Even investors have to suffer adverse tax consequences, be it the inability to set off or carry forward their share of fund expenses, the differential tax treatment of domestic hedge funds (Category III AIFs) vs foreign hedge funds and Foreign Institutional Investors (FIIs), lack of clarity on the categorization of Short-Term Capital Gains as Business income or Capital Gains, or the unfavourable tax treatment meted out to domestic investors as opposed to foreign capital.

What we need is to:

  1. Remove the applicability of the dreaded Angel Tax from companies who raised capital prior to the Startup India Scheme and who qualified as startups during their raise.
  2. Remove the discretionary powers allowed to the taxman to disregard a valuation certificate and allow for the current law, which measures the FMV as the higher of the valuation report or the present value, to prevail.
  3. Clear all pending cases of angel tax levies for companies which have a valid valuation report and not subject them to the Byzantine appeals process.
  4. Categorise securities held by a domestic fund as a capital asset only, along the lines of the allowance made to FIIs during Finance Act 2014, this removing the disadvantage placed upon domestic funds.
  5. Relaxation of Place of Effective Management (POEM) rules for Fund Managers, thus ensuring the flow of USD 12-16 Billion in management fees coming into India (assumed at 2% fees of 600 billion dollars in FPI, 200 Billion in venture investment, which currently invests into India but is managed from outside India for tax planning purposes).
  6. Allow for investors in AIFs to set off or carry forward their proportionate share of expenses incurred by the AIFs.

Well begun is half done, but not Complete

India is the third most vibrant startup ecosystem in the world, behind the USA and China, and is still growing in a furious space.

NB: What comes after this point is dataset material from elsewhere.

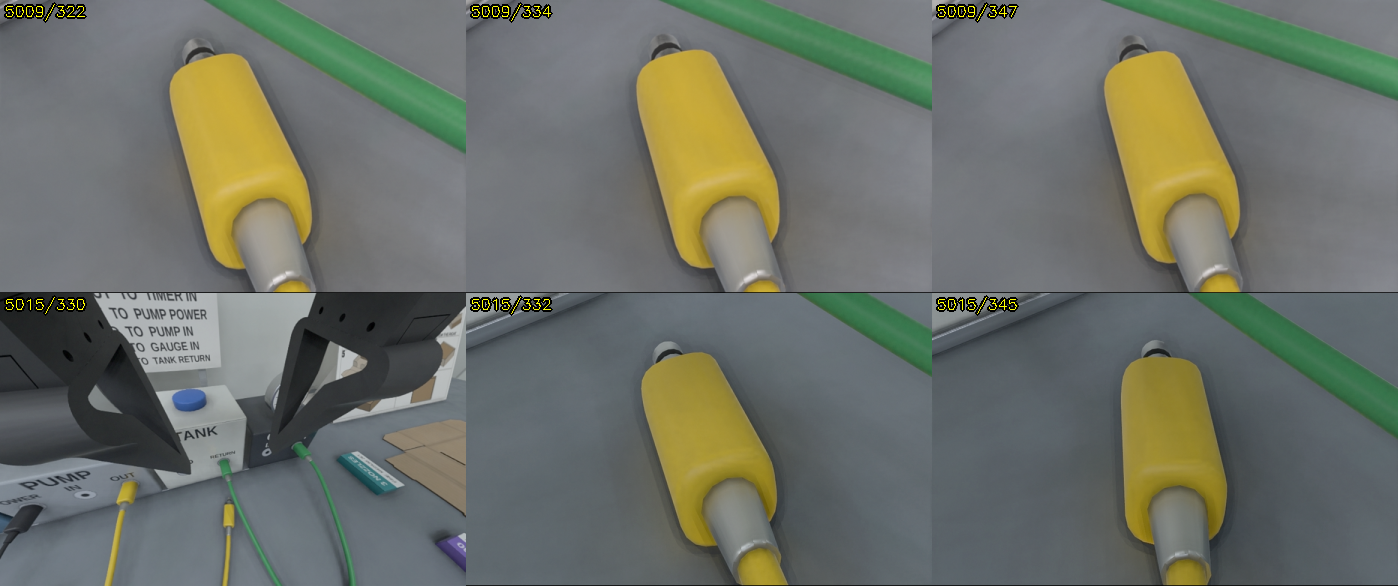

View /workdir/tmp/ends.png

The startup phenom has seen thousands look upon entrepreneurship as a viable life choice; thousands of jobs are being created in the country and millions of dollars of value are being created in India. The Indian Government has done its fair share in easing this journey and supporting the ecosystem, which also needs to be acknowledged and celebrated by all of us.

At the eve of the upcoming budget, as many look closely at the change in tax rates or the panacea to the NPA challenge, a small group of us will be sifting through the details to discern the subtle changes, which like the beat of a butterfly’s wings, will have far-reaching ramifications for us all.

(Disclaimer: The views and opinions expressed in this article are those of the author and do not necessarily reflect the views of YourStory.)